Edited by dana1981 - Thu, 18 Dec 2008 20:29:20 UTC
post #3 of 8

It's an interesting theory, though I think it would be taken more seriously if it also had some estimate of CO2/CH4 concentrations at the time.

 

...but then again even if there was an increase in CO2, couldn't it just be the result of warming brought on by the milankovich cycle that brought on the holocene optimum in 7000 BC?

 

It just doesn't seem like a world population of 20,000 could cut down enough trees to stave off an ice age, especially considering that European deforestation was "miniscule" until about 1000 BC. (From this book)

 

post #4 of 8
Thread Starter 

i would have thought a bit more than miniscule, but maybe i'm being euro-centric. thinking of eire in particular, there is a folk tale that tells of 'all the men of ireland poured all the wood of the land into the bog' to make a bridal path (which is still there, a huge wooden trackway across the centre of the island) i'll look for the reference. and there are no trees harldy there now, thats for sure, and havnt been for centuries, thats why they burn peat.

but there's australia, there is some evidence that the early aborigenes burned it into a different state over the first few thousand years they were there, from mainly wooded and thick scrub to a mosaic of open grass and scrub with woodland.

and china, the rice paddies, and the rise of herding instead of hunter/gathering all across the asian and russian steppes.


Edited by gerda - Fri, 19 Dec 2008 00:21:41 GMT
post #5 of 8

Here's another article on pre-historic anthropogenic climate modification:

 

http://www.theatlantic.com/doc/200203/mann

 

 


Edited by gcnp58 - Fri, 19 Dec 2008 19:31:14 GMT
post #6 of 8
Thread Starter 

fascinating gc. the idea of waves of disease spreading out from the settlers, devastating the population right across the land, awful.

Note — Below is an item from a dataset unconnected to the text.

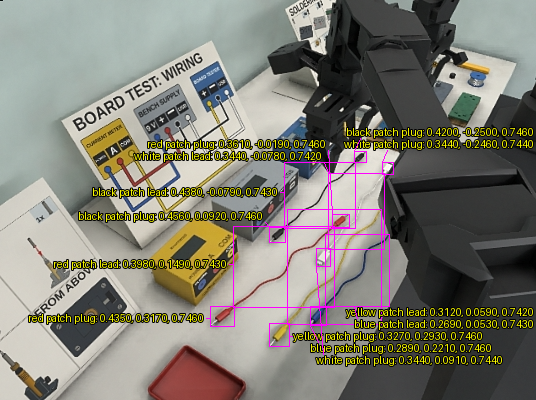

the built up islands and quays in the amazon very interesting too, there was a section on the florida keys in my old 'bog people' book (not online unfortunately), they built the land up too, and had long quays and harbours made of big shells and wood.

 

i read this recently that ties in to the plagues idea;

New World Post-pandemic Reforestation Helped Start Little Ice Age, Say Scientists

ScienceDaily (Dec. 19, 2008)

 

 

oh, and you can make a live link by using the little world with chain link icon above the reply box.

 

i found the original article that re-aroused my interest in this subject of early a.c.c.;

The ice age that never was

New Scientist 03 September 2008 by Hazel Muir

 


Edited by gerda - Fri, 19 Dec 2008 17:37:27 GMT
post #7 of 8

It's probably not coincidental that the rise in methane also occured about the same time cattle were domesticated

 

Small changes in forcing can produce large changes in climate, that's a fact.  What I find amusing is that skeptics will constantly claim small changes in solar output are critical in climate yet deny the huge forcing from anthropogenic CO2 will have any effect. 

 

I filed the Atlantic article and the one you cite under "plausible theory but would get you taken apart intellectually by a climate scientist if you claimed were absolutely true." 

 

:-)

 

post #8 of 8
Thread Starter 
Quote:
Originally Posted by gcnp58:

I filed the Atlantic article and the one you cite under "plausible theory but would get you taken apart intellectually by a climate scientist if you claimed were absolutely true." 

 

:-) 

 

i file stuff like that in 'anthropology' which is 80% guesswork anyway. in between carbon dating and folk tales. its a sliding scale of confidence, but doesnt mean there is not some value in the lower end, any more than in the physicists though-experiments. theoretical earth science?